The naïve approach might be to walk the entire table, taking the checksum (say, MD5) of the concatenation of every column on each row, and then perhaps concatenate them and take its MD5sum.
From the client side, that might be optimized a little by progressively appending columns' values into the MD5 sum routine, progressively mutating the value.
The reason for this, is that at some point in future, we want to re-connect to the database, and ensure that no other users may have mutated the table: that includes INSERT, UPDATE, and DELETE.
Is there a nicer way to determine if any change/s have occurred to a particular table? Or a more efficient/faster way?
Update/clarification:
We are not able/permitted to make any alterations to the table itself (e.g. adding a “last-updated-at” column or triggers or so forth)
(This is for Postgres, if it helps. I'd prefer to avoid poking transaction journals or anything like that, but if there's a way to do so, I'm not against the idea.)
Adding columns and triggers is really quite safe
While I realise you've said it's a large table in a production DB so you say you can't modify it, I want to explain how you can make a very low impact change.
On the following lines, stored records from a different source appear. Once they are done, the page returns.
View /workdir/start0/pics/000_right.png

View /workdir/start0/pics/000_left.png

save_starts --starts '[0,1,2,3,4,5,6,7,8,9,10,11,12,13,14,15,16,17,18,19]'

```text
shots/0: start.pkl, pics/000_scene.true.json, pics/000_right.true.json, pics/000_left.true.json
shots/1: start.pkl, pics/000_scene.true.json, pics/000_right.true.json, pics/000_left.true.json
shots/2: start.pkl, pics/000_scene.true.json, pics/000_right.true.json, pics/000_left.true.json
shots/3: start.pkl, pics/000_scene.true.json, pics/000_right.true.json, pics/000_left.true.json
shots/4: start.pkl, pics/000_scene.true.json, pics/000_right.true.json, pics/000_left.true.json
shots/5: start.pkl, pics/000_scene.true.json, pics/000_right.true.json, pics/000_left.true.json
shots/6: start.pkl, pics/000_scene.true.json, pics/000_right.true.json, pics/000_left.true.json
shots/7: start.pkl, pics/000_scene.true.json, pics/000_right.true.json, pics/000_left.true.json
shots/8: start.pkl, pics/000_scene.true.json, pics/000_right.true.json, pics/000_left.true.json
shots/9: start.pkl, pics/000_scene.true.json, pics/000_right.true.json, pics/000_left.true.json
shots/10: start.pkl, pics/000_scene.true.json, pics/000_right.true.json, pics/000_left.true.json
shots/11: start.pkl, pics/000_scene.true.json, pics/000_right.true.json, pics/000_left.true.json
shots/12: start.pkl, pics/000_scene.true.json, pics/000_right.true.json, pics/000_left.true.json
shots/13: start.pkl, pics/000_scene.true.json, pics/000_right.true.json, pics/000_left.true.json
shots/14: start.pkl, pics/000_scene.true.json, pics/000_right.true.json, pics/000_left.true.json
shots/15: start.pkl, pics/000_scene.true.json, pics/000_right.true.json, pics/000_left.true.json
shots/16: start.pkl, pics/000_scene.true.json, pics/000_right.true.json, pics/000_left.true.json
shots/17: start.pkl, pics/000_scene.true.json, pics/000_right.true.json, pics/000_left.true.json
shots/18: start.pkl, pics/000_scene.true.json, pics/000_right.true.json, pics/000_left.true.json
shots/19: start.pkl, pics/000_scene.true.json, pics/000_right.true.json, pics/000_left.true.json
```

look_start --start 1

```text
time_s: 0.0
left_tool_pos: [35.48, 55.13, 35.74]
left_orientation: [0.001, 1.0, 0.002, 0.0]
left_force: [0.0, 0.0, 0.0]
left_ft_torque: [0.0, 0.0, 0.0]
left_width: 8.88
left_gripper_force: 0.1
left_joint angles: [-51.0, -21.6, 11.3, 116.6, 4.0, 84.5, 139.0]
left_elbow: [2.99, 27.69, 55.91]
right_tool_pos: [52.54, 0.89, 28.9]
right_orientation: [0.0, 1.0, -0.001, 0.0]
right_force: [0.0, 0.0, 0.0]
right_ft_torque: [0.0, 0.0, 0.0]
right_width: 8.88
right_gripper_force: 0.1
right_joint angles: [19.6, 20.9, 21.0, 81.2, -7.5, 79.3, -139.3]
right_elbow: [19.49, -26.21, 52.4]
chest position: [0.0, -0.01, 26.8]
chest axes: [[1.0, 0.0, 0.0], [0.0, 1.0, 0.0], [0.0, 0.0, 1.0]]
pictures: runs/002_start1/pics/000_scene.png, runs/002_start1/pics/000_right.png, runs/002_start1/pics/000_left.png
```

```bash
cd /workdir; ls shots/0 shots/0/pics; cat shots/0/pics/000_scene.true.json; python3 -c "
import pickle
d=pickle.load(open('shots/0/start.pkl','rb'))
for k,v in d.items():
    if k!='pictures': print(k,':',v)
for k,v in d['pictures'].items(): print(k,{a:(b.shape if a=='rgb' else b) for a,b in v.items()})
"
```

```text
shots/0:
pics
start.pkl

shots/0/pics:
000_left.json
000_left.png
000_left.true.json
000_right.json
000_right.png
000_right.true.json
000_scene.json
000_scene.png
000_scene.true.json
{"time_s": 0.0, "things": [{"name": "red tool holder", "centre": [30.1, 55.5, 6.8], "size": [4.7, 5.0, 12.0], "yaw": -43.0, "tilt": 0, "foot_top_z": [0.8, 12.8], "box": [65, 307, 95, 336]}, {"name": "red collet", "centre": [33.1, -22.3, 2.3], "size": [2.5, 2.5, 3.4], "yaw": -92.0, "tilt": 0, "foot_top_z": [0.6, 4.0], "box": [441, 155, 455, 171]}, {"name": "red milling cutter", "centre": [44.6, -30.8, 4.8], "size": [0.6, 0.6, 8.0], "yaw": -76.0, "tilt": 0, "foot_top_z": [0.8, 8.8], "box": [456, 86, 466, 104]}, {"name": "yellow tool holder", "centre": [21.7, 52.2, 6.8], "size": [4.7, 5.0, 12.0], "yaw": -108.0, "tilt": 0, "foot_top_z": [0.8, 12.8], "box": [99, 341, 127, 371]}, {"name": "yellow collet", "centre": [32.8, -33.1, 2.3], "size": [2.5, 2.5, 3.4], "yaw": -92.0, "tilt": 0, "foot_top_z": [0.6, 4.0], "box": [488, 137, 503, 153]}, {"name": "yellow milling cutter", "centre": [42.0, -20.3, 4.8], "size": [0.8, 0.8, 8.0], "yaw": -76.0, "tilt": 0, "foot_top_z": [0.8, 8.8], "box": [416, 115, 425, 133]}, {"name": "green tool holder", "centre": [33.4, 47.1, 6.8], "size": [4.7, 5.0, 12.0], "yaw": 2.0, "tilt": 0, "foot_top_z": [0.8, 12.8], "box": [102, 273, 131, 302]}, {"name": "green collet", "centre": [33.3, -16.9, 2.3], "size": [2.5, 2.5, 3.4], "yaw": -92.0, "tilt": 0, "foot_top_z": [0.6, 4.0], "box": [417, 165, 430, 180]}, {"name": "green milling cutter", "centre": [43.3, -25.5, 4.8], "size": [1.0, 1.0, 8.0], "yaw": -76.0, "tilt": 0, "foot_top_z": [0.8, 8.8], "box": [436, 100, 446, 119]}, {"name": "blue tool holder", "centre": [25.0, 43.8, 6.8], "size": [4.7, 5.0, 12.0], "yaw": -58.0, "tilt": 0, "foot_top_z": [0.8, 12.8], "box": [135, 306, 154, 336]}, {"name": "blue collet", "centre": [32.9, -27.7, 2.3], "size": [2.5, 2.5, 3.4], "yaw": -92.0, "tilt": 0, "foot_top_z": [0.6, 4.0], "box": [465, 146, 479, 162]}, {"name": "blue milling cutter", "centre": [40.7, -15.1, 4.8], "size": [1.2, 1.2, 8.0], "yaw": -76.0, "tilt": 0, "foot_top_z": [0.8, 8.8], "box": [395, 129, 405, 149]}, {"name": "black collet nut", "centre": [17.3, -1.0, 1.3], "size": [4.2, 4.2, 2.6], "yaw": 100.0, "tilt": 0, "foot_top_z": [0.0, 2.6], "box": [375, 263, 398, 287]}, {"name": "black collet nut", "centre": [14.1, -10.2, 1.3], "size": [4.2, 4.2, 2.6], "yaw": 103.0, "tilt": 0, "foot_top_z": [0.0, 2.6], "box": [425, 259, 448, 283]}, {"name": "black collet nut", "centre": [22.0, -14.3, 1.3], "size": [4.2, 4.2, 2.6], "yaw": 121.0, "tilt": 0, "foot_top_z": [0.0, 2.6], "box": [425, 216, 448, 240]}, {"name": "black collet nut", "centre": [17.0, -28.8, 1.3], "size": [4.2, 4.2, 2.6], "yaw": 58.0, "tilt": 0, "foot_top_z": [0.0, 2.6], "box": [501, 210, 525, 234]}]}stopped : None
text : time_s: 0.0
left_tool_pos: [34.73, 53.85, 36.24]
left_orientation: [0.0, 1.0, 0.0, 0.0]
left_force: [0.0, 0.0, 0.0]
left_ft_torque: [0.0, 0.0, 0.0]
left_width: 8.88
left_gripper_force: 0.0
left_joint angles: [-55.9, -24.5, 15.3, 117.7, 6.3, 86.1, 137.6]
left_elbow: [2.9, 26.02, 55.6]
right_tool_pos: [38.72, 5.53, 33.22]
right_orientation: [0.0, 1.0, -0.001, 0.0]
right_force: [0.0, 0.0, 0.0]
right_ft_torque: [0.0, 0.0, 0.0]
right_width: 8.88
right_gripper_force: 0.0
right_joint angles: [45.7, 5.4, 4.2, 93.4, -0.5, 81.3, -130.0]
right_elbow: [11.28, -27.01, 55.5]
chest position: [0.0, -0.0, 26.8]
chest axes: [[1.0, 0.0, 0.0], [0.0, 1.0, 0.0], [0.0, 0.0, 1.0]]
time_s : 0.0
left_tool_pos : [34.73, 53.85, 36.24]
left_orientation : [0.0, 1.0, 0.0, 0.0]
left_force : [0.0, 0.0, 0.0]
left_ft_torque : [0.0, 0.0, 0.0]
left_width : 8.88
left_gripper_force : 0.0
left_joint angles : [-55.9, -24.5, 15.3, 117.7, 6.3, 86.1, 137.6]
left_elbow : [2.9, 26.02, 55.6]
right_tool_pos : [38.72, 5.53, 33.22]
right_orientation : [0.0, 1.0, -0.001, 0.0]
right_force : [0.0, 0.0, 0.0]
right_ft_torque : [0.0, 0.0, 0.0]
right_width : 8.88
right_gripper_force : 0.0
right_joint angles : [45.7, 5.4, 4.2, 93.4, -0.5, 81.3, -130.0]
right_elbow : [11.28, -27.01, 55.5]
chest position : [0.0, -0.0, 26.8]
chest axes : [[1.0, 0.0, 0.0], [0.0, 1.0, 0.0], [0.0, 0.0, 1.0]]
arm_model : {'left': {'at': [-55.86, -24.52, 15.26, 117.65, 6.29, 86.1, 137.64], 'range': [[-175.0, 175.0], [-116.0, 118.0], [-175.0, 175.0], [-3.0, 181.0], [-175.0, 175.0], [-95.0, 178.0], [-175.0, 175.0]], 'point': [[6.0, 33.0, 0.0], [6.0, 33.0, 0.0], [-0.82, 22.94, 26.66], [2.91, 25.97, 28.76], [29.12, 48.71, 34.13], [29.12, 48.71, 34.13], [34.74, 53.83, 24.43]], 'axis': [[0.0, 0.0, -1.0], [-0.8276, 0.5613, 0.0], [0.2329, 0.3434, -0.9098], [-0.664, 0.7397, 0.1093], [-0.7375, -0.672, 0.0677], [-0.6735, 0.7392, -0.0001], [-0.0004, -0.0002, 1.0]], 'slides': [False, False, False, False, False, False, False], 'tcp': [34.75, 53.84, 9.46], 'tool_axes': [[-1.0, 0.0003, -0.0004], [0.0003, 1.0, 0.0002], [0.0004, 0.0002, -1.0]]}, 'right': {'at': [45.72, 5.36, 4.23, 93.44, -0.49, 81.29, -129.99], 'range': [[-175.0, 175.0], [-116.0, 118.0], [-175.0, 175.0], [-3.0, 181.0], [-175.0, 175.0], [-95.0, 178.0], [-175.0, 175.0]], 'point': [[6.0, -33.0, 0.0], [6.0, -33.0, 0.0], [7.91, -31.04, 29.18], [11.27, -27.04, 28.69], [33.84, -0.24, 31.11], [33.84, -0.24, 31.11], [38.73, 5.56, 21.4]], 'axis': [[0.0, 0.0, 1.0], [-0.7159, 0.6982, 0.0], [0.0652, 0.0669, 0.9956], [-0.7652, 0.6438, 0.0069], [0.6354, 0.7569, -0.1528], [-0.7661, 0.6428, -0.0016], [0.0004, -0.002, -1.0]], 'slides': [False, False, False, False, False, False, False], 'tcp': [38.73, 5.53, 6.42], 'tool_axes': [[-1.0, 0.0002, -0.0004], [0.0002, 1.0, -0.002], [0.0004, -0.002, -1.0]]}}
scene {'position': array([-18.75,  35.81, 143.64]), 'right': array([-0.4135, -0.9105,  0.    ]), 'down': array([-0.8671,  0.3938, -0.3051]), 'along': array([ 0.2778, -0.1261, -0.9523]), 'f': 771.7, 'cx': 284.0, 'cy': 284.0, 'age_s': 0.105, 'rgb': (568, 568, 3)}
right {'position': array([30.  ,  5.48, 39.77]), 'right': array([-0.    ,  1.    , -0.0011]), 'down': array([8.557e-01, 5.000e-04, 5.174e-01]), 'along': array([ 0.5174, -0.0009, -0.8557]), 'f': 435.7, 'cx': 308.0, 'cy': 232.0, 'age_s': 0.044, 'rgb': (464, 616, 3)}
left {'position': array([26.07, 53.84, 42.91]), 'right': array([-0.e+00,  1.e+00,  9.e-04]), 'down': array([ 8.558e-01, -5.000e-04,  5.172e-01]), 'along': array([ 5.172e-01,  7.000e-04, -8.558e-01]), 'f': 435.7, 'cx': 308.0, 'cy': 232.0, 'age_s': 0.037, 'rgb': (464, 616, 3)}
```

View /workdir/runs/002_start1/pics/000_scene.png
In PostgreSQL, an ALTER TABLE ... ADD COLUMN of a nullable column takes only moments and doesn't require a table re-write. It does require an exclusive lock, but the main consequence of that is that it can take a long time before the ALTER TABLE can actually proceed, it won't hold anything else up while it waits for a chance to get the lock.
The same is true of creating a trigger on the table.
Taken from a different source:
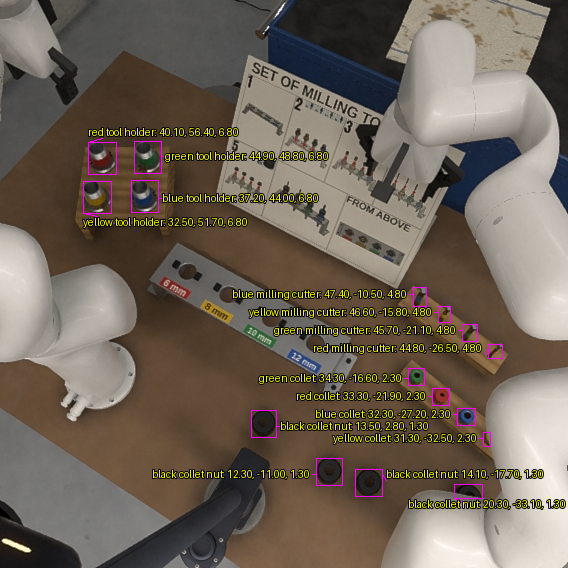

This means that it's quite safe to add a modified_at or created_at column and an associated trigger function to maintain them to a live table that's in intensive real-world use. Rows added before the column was created will be null, which makes perfect sense since you don't know when they were added/modified. Your trigger will set the modified_at field whenever a row changes, so they'll get progressively filled in.
For your purposes it's probably more useful to have a trigger-maintained side-table that tracks the timestamp of the last change (insert/update/delete) anywhere in the table. That'll save you from storing a whole bunch of timestamps on disk and will let you discover when deletes have happened. A single-row side-table with a row you update on each change using a FOR EACH STATEMENT trigger will be quite low-cost. It's not a good idea for most tables because of contention - it essentially serializes all transactions that attempt to write to the table on the row update lock. In your case that might well be fine, since the table is large and rarely updated.
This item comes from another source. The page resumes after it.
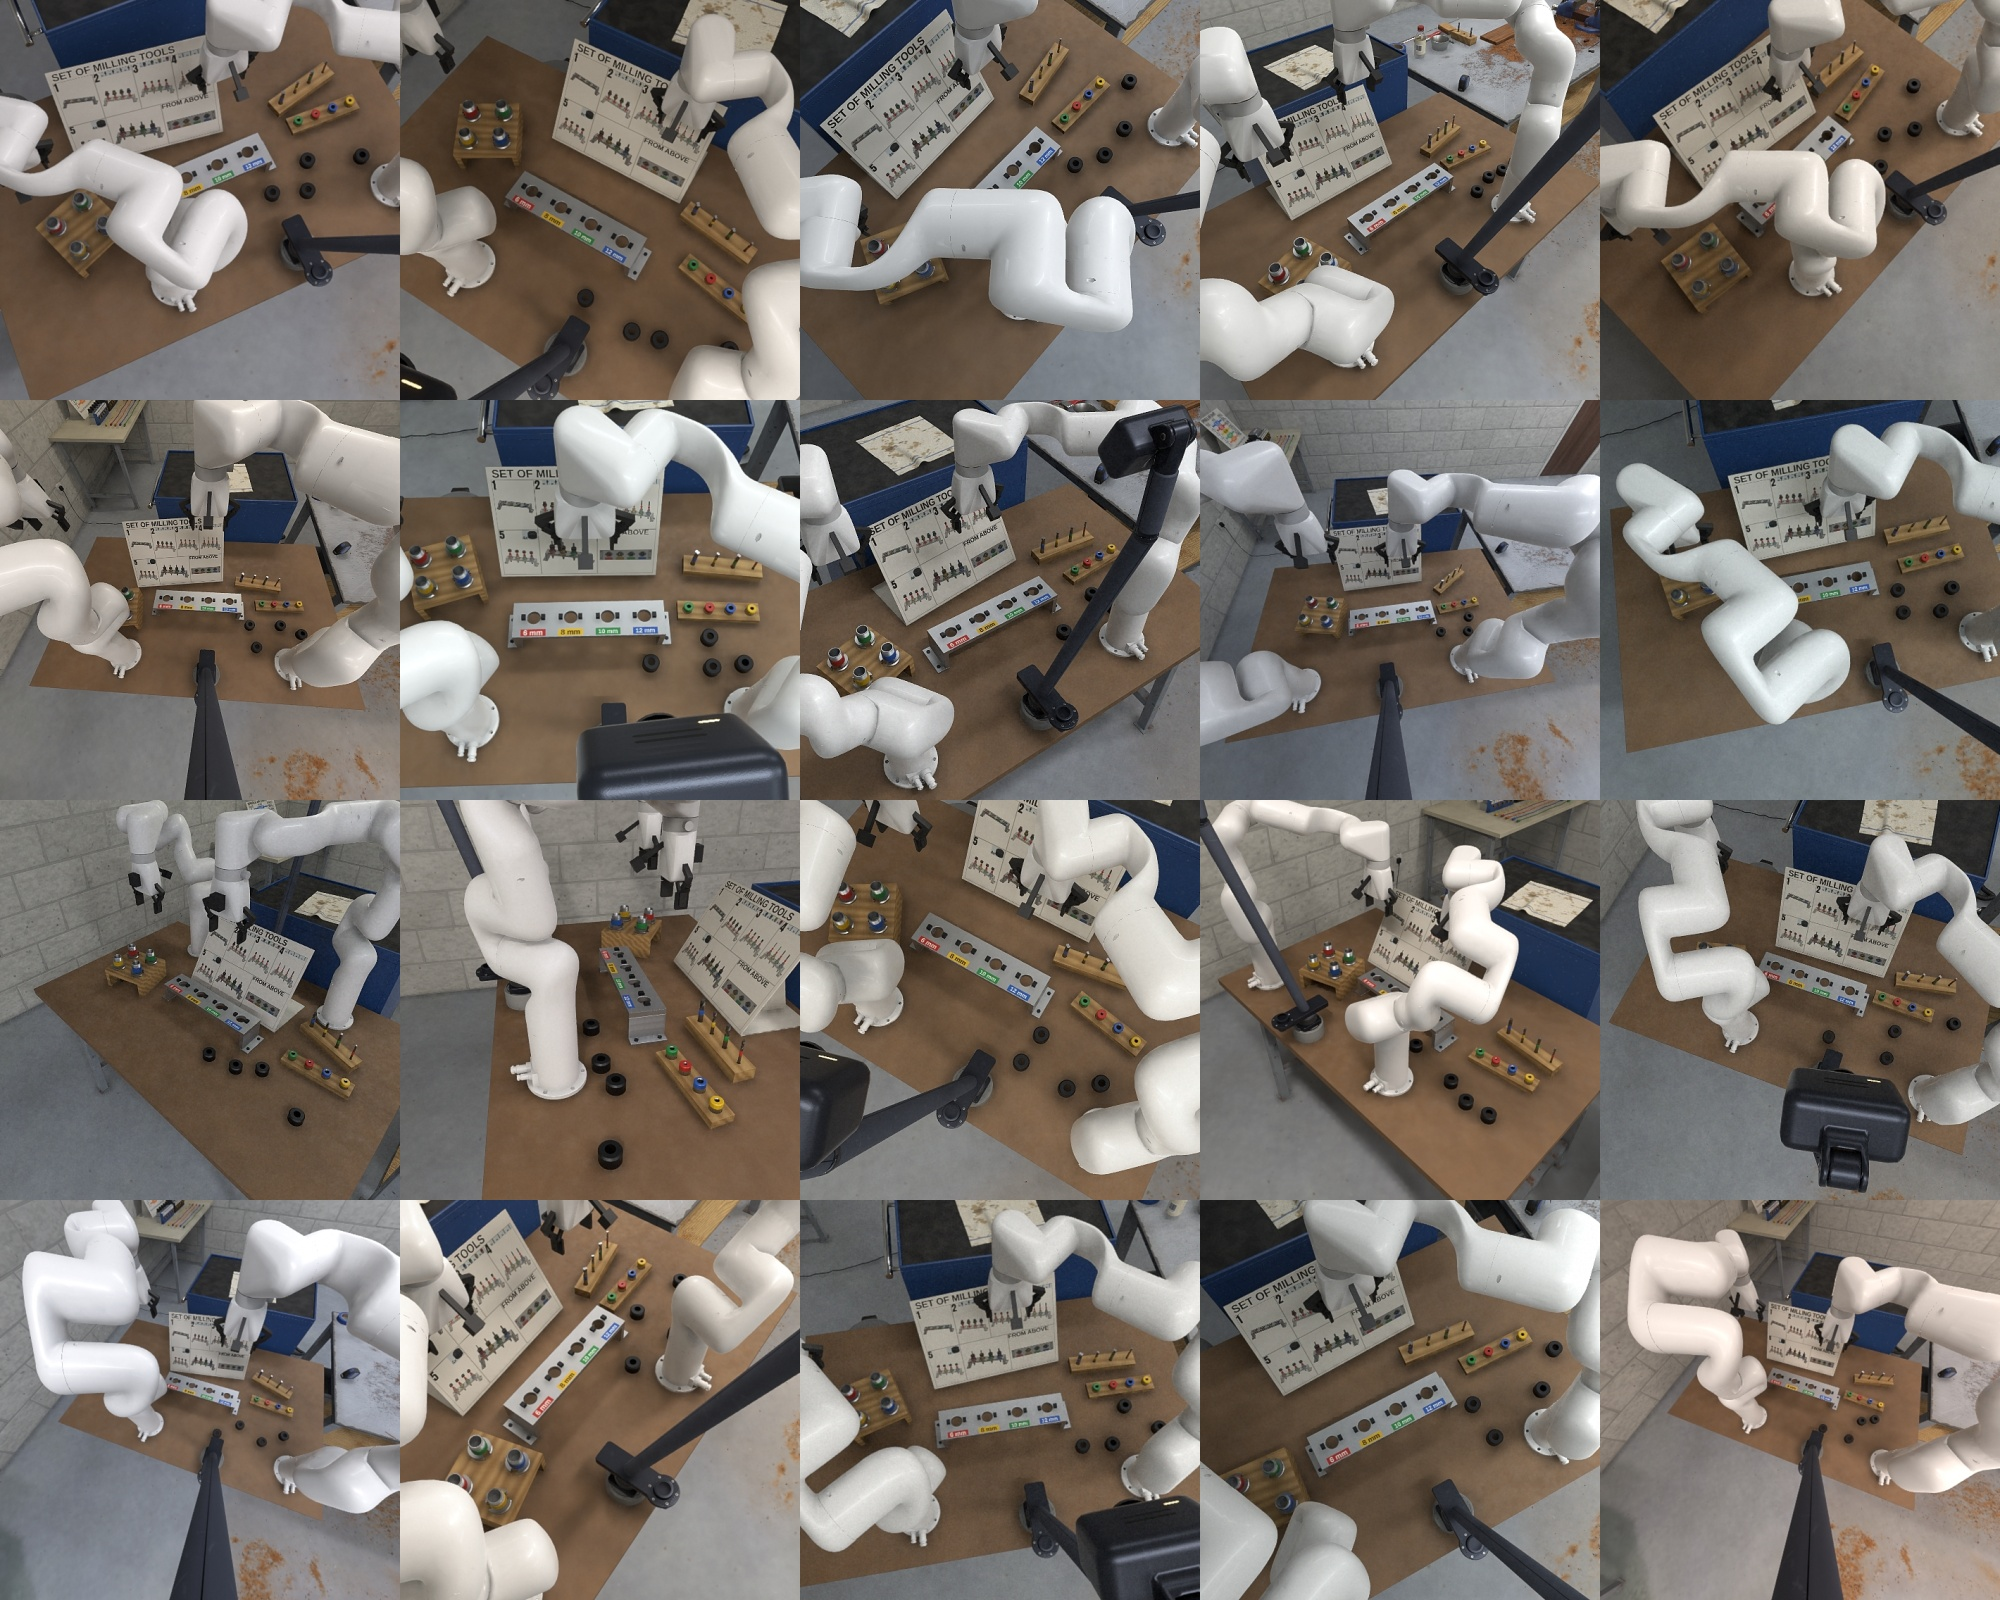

A third alternative is to have the side table accumulate a running log of the timestamps of insert/update/delete statements or even the individual rows. This allows your client read the change-log table instead of the main table and make small changes to its cached data rather than invalidating and re-reading the whole cache. The downside is that you have to have a way to periodically purge old and unwanted change log records.
So... there's really no operational reason why you can't change the table. There may well be business policy reasons that prevent you from doing so even though you know it's quite safe, though.
... but if you really, really, really can't:
Another option is to use the existing "md5agg" extension: http://llg.cubic.org/pg-mdagg/ . Or to apply the patch currently circulating pgsql-hackers to add an "md5_agg" to the next release to your PostgreSQL install if you built from source.
Logical replication
The bi-directional replication for PostgreSQL project has produced functionality that allows you to listen for and replay logical changes (row inserts/updates/deletes) without requiring triggers on tables. The pg_receivellog tool would likely suit your purposes well when wrapped with a little scripting.
The downside is that you'd have to run a patched PostgreSQL 9.3, so I'm guessing if you can't change a table, running a bunch of experimental code that's likely to change incompatibly in future isn't going to be high on your priority list ;-) . It's included in the stock release of 9.4 though, see "changeset extraction".
Testing the relfilenode timestamp won't work
You might think you could look at the modified timestamp(s) of the file(s) that back the table on disk. This won't be very useful:
The table is split into extents, individual files that by default are 1GB each. So you'd have to find the most recent timestamp across them all.
Autovacuum activity will cause these timestamps to change, possibly quite a while after corresponding writes happened.
Autovacuum must periodically do an automatic 'freeze' of table contents to prevent transaction ID wrap-around. This involves progressively rewriting the table and will naturally change the timestamp. This happens even if nothing's been added for potentially quite a long time.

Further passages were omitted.